Antibacterial activity of phytosynthesized AgNPs

Well diffusion assay. To determine the antibacterial potential of the biosynthesized AgNPs, E. coli (ATCC 25922) as the reference strain, and eleven pathogenic strains of E. coli were tested through an agar well diffusion assay for evaluation of the zone of inhibition (ZOI). In this assay, the inoculum of each E. coli isolate was prepared to have a cell density of 108 CFU per mL. A volume of the E. coli inoculum was then spread over the agar for inoculation of the Mueller Hinton Agar (MHA) plate surface. Afterward, different concentrations of AgNPs (128, 256, 512, and 1024 μg mL−1) with a volume of 100 μL were transferred separately through the wells punched aseptically with a diameter of 8 mm. Finally, incubation of the agar plates was performed at 37 °C for 24 h and the ZOI for each concentration of AgNPs was thoroughly estimated.
Broth microdilution assay.
Evaluation of the minimum inhibitory concentration (MIC). The MIC value of the biogenic AgNPs is considered as the lowest concentration of the content inhibiting the entire growth of the bacteria visibly, for measurement of which twelve wells of a 96-well microtiter plate were poured with 100 μL Mueller Hinton Broth (MHB) medium. Afterward, 100 μL of the biologically fabricated AgNPs was seeded in the first well, 100 μL of the first well composition was seeded in the second well and this technique was similarly performed for the third to the eleventh well. The twelfth well was regarded as the negative control containing no nanomaterials. The next step was the spread of 100 μL E. coli suspension at the concentration of 106 CFU per mL in all of the twelve wells. In a similar procedure, the MIC of antibiotic gentamicin was assessed as the standard and the plates were transferred into the incubator at 37 °C for 24 h once the constituent was mixed.
Evaluation of the minimum bactericidal concentration (MBC).
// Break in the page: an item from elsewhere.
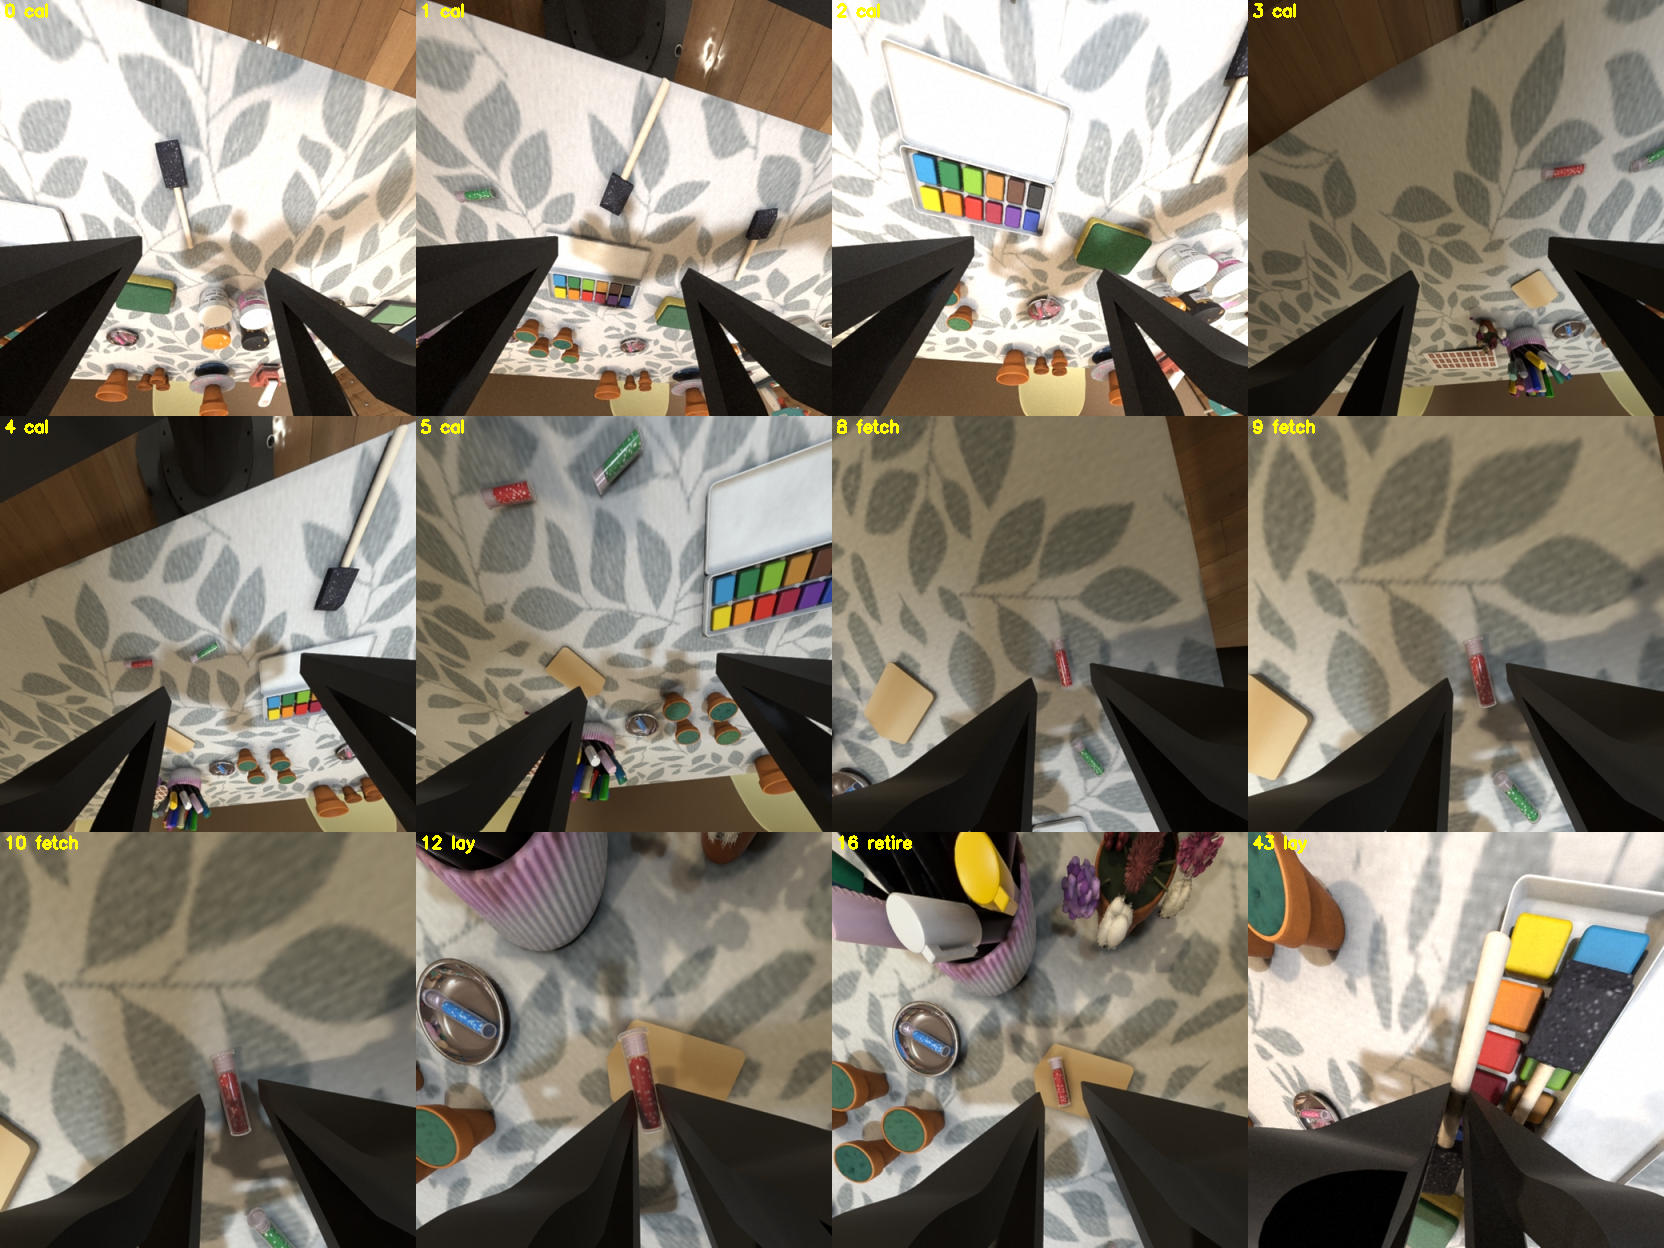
The determination of the MBC endpoint was through the spread of 50 μL wells contents that lacked any visible bacterial growth over the MHA surface plates. The plates were finally incubated at 37 °C for 48 h and at last, the MBC value, which is defined as the lowest concentration of biofabricated AgNPs in the plates with 99.9% bacteria-free content, was evaluated.
DNA leakage assay. At first, a reference strain of E. coli (ATCC 25922) with a concentration adjusted to 0.5 McFarland (equivalent to 108 CFU per mL) in the Luria-Bertani (LB) broth was prepared and then treated with AgNPs at the MIC (8 μg mL−1). Afterwards, the sample was incubated at 37 °C and 125 rpm for 24 h. Then, the sample was centrifuged at 8000 rpm for 5 min resulting in the separation of the supernatant. Finally, the optical density (OD) of the supernatant was measured at 260 nm by Thermo Scientific NanoDrop™ 2000 Spectrophotometer.
Protein leakage assay. After the preparation of a reference strain of E. coli (ATCC 25922) with a concentration of 0.5 McFarland (equivalent to 108 CFU per mL) in the LB broth, the sample was treated with AgNPs at the MIC (8 μg mL−1). Then, the samples were put in the incubator at 37 °C and 125 rpm for 24 h followed by centrifugation at 8000 rpm for 5 min. Finally, the supernatant was separated. For the evaluation of protein leakage, the bicinchoninic acid (BCA) Protein Quantification Kit (Pars Tous Company, Iran; Catalog Number: A101251) was used. According to the method of the manufacturing company, first 25 μL of the supernatant sample was transferred to a 96-well microtiter plate (SPL Life Sciences, Korea). Then, 75 μL of the working reagent solution was added to the samples and was incubated at 60 °C for 1 h. Afterward, the OD of samples at 562 nm was measured using a Hybrid Multimode Reader Cytation 3 (BioTek Company, USA).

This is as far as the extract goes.